Architect plants seed of a homegrown food revolution
December 9 2020
An architect has hit upon a novel solution for flat dwellers without access to a garden or allotment who wish to grow food with a novel hydroponic planter which requires no soil or electricity.
The bamboo fibre and corn starch composite GrowPod serves as a low-tech all-in-one solution for growing fruit and veg within the home, enabling anyone to become an urban farmer while also addressing access to affordable healthy food and climate change.
Developed by Conor Gallagher, 30, a Glasgow School of Art-trained architect from Belfast now living in London, the design is claimed to employ 90% less water than traditional hydroponics and there is no requirement for artificial lighting.
Described as more sustainable than vertical farming of stacked hydroponic planters the small-scale solution does away with soil entirely to utilise a simple body of water as the growth medium. Leaving the hard work to nature the GrowPod only requires access to a sunny windowsill to perform its magic.
Gallagher said: "By making it as easy as possible for every consumer to grow for themselves we can create a behaviour change which has the potential to save the planet.
“After I moved to London from Glasgow, I saw how people wanted to eat healthily and ethically, but it wasn’t affordable to do so. Most people I knew had no garden and hardly any indoor space. By using hydroponics, the technology of vertical farms, there’s no need for soil which makes the plant far more space-efficient.
“By growing even a small bunch of salad herbs at home, every household can have a direct relationship with the food they eat and where it comes from."
Gallagher is also the founder of AllotMe, a digital platform pairing city residents with available land and gardens in their area for cultivation.
10 Comments
“..enabling anyone to become an urban farmer while also addressing access to affordable healthy food and climate change”
and
“we can create a behaviour change which has the potential to save the planet”
and
“every household can have a direct relationship with the food they eat”.
When I hear this stuff, my bull-ometer kicks into overload. This is marketing spin, clap-trap of the highest order, utter bo**ocks. I have used hydroponics myself, but I was never under the impression it was saving the world. And of course it’s called a ‘GrowPod’. Of course it is; presumably ‘I-Pot’ was taken.

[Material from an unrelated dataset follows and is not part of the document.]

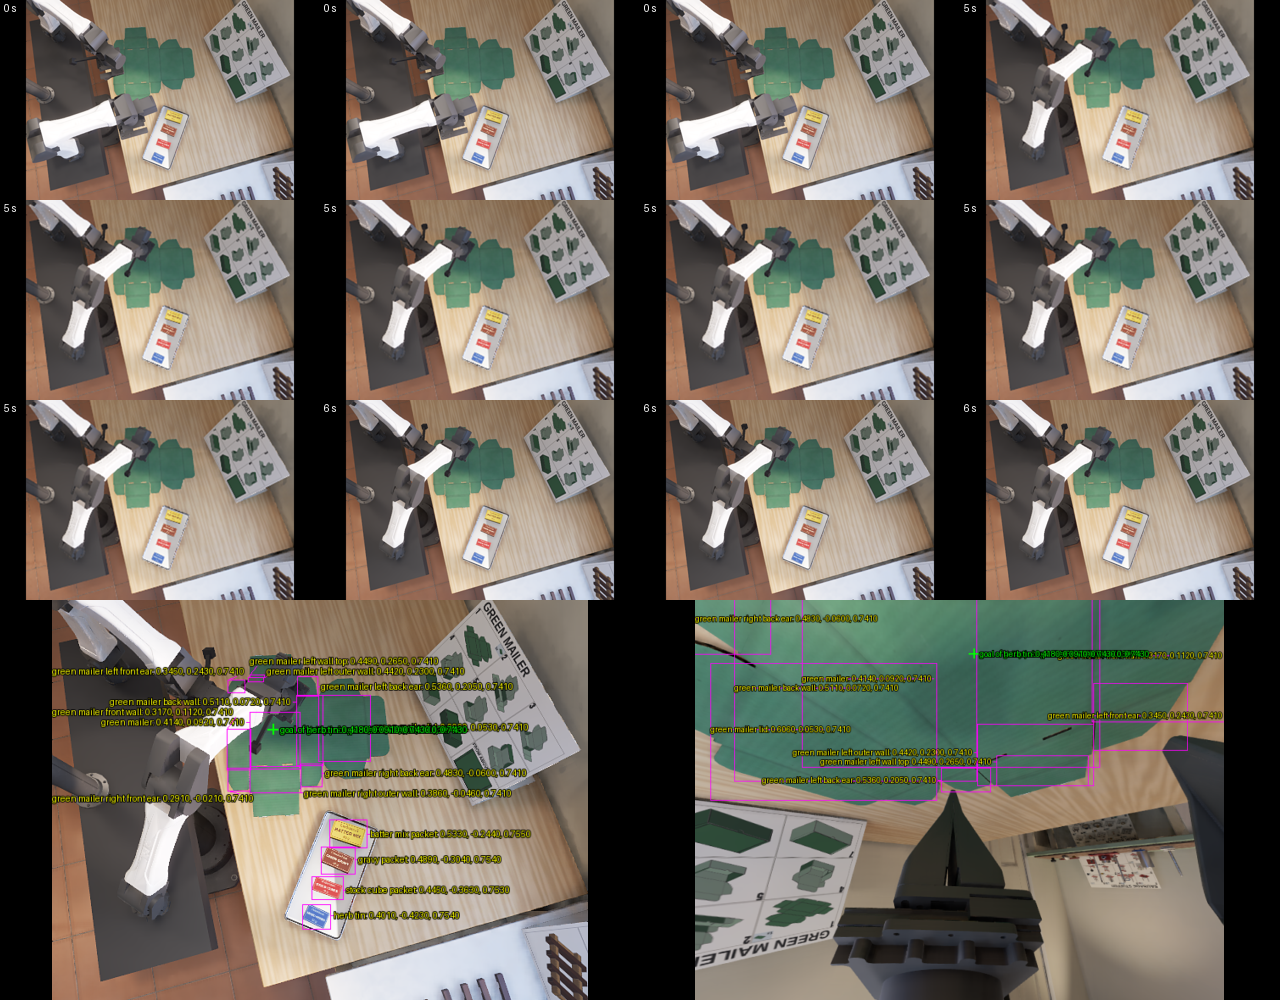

This is a serious thing – I see a lot of architecture graduates spouting this stuff, is this what you get taught these days? No wonder we’re losing work to the more practically-minded.
Please do not be stupid enough judge a country by what a few morons with too much time on their hands contribute on this forum.
Well done Conor - ignore the haters.
I doubt the GrowPod will save the world or improve my relationship with Rosemary, but it’s a lovely wee thing…..Good luck with it Conor.